Pasta is such a convenient food and it’s made in a million ways all over the planet. Accordingly, it will taste everything from boring, to vibrant, from disgusting to heavenly. Don’t believe anybody who tells you they don’t like pasta. Most likely they have not tasted the real thing.

Sorry to be smug, but the real thing is made and cooked like Italians do. We do so few things really well in this crazy country. Pasta is one.

However, even if you don’t have it in the genes, you can make magic with our national starch.

Let’s see, did you buy good quality, durum-wheat, bronze-drawn spaghetti? Even better, did you just make some fantastic noodles or ravioli? Did you make some sauce?

Fine. Now you need a really large pan, better a tall stockpot, water and salt. You also need a shallow pan to assemble sauce and pasta. For this purpose, I prefer to use a wok-like pan which in Italy is called saltapasta.

The key to a perfect pasta is to keep it at a high temperature throughout cooking, saucing and serving.

Here are the rules:

  1. Use lots of water, typically 1 lt per 100 gr (1 quart per 3 oz) of dry pasta.
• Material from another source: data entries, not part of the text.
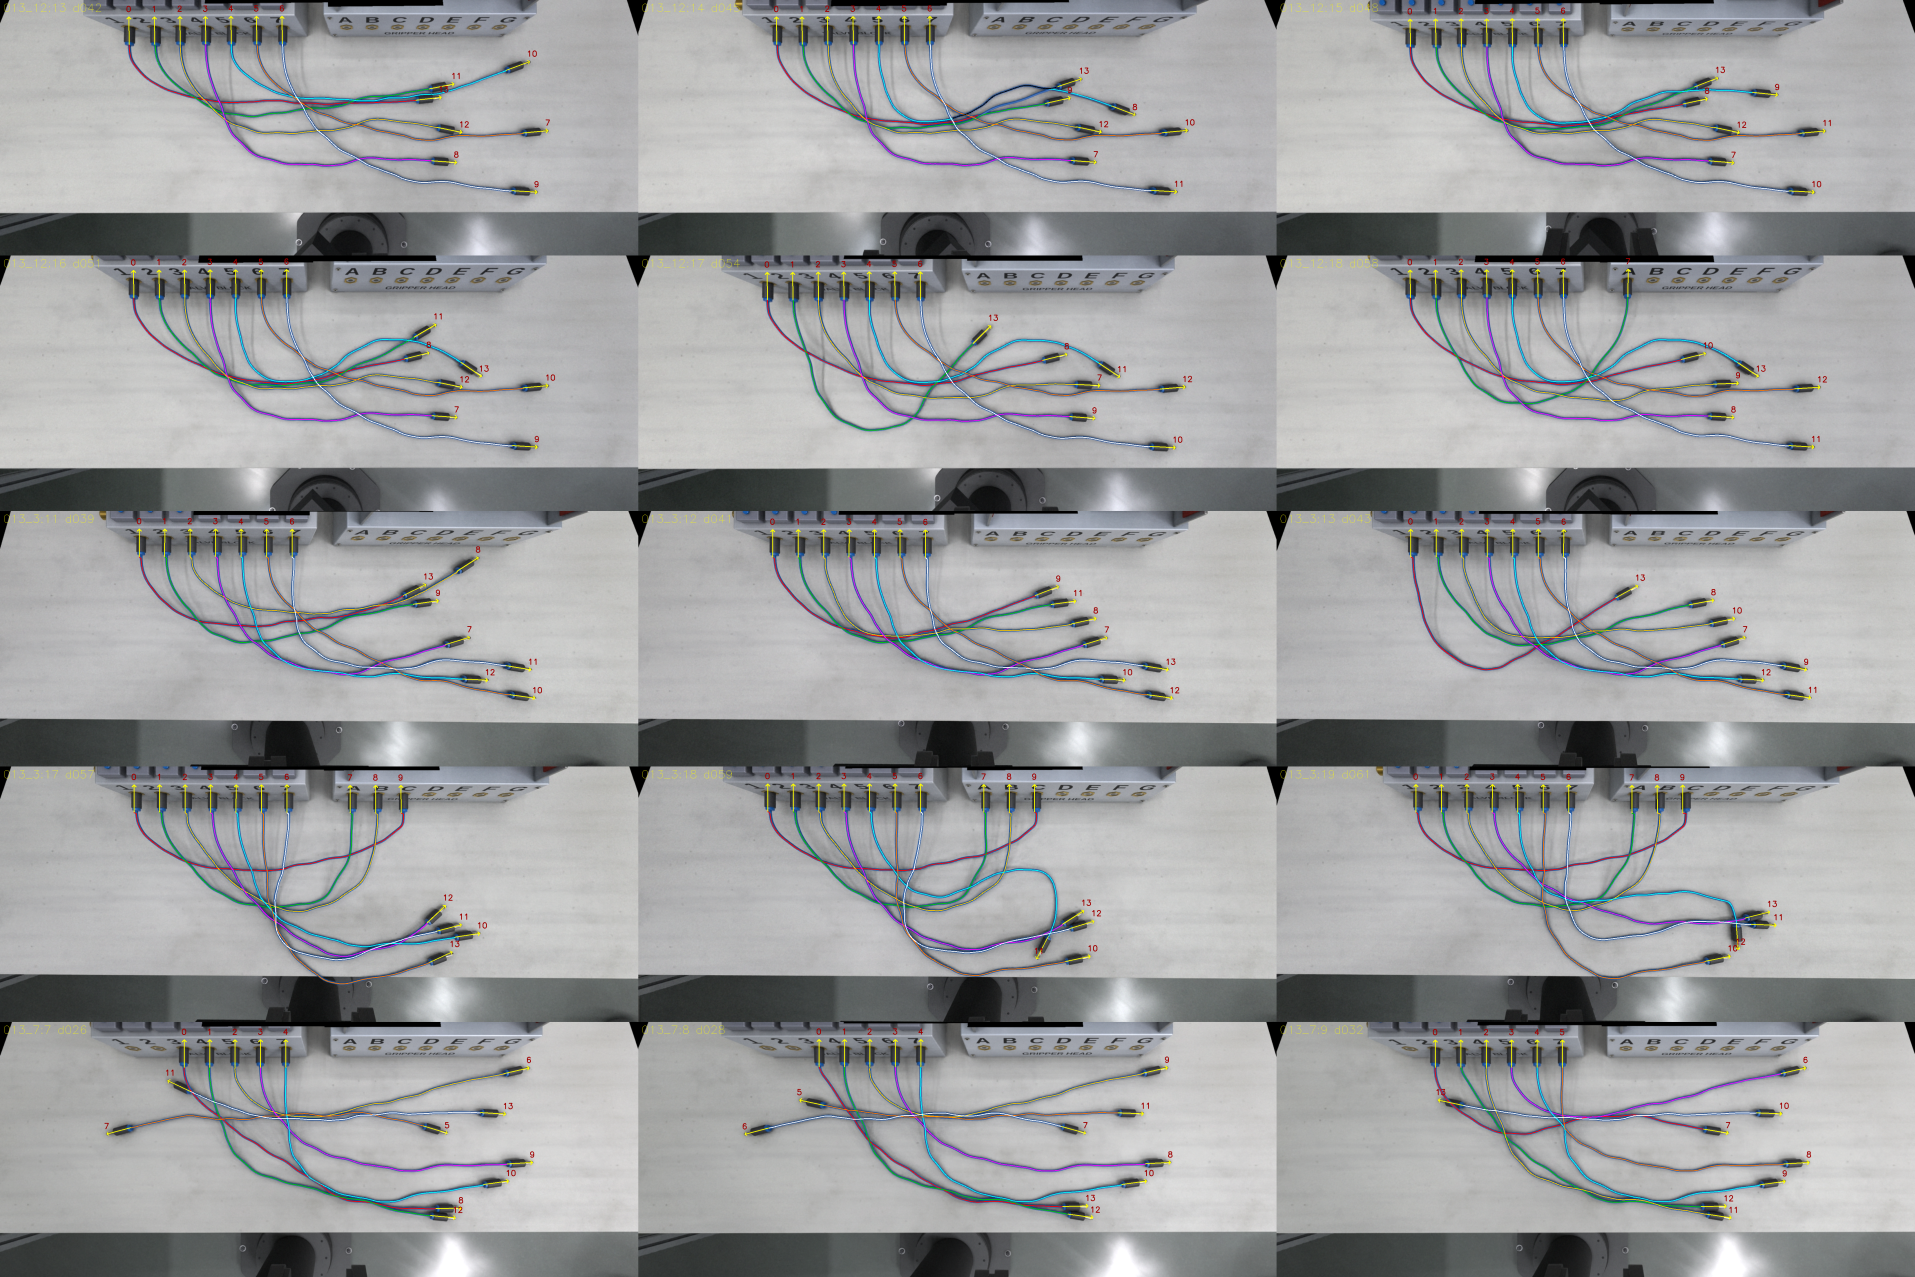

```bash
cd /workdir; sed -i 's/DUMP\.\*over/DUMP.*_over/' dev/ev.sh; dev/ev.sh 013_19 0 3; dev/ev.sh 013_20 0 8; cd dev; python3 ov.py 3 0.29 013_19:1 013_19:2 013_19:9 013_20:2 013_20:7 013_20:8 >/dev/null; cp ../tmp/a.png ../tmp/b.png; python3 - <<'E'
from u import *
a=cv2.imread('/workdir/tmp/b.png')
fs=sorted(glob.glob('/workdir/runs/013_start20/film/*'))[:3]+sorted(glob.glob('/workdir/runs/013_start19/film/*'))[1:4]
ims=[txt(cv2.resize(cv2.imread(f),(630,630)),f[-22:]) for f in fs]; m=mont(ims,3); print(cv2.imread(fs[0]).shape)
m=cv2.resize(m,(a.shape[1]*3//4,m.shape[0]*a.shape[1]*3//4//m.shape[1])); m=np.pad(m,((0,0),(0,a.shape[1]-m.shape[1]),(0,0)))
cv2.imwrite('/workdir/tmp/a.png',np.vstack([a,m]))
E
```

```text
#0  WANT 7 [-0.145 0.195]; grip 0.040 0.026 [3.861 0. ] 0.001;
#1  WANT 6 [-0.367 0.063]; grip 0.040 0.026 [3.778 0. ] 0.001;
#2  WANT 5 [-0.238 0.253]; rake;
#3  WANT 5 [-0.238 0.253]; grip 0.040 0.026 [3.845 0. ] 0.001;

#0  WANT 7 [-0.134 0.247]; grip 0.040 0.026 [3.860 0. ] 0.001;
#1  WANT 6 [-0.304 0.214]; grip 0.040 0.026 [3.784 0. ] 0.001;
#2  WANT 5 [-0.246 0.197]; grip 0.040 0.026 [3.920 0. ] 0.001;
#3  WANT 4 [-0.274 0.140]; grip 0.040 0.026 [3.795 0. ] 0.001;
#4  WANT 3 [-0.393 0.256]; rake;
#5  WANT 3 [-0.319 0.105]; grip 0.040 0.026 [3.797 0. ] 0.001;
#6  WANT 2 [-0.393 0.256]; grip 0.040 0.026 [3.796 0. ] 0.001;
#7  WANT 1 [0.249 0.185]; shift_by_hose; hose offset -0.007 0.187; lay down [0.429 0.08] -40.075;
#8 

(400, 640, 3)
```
Only start cooking the pasta when the water is on a rolling boil. You need to keep it at a high temperature so it cooks as fast as possible. As a result the pasta will keep its shape and texture (al dente).
  2. Use lots of salt, about 1 teaspoon of salt per lt (quart). Pasta cooked in unsalted water will be bland no matter how much salt you add to the sauce. I know it looks like a lot of salt, please just try and taste the difference.
  3. Keep the starch. During cooking pasta releases starch in the water which will provide a creamy texture and help the sauce  clinging to the pasta. To retain the precious starchy film, don’t rinse the pasta after draining. On the contrary, you need to reserve some of the pasta water for the finishing (see below).

Here is the method:

While your pasta is cooking keep the sauce warm in the saltapasta or similar pan. Fresh pasta will cook in 1 to 3 minutes, dry pasta will cook in 6 to 12 minutes depending on package instructions. If you don’t overcook the pasta, there is no need to add oil to the water.

As soon as the pasta is cooked, drain and transfer to the sauce pan. You actually need to drain it a good half a minute before is cooked as you will finish it while saucing. Increase the heat and stir the pasta into the sauce. Add the pasta water – up to one tablespoon per person – and grated cheese, if using. Stir some more until the excess liquid is absorbed. Sprinkle with fresh herbs and a drizzle of good extra virgin olive oil. Serve on warm plates at once.

And please remember, no swimming!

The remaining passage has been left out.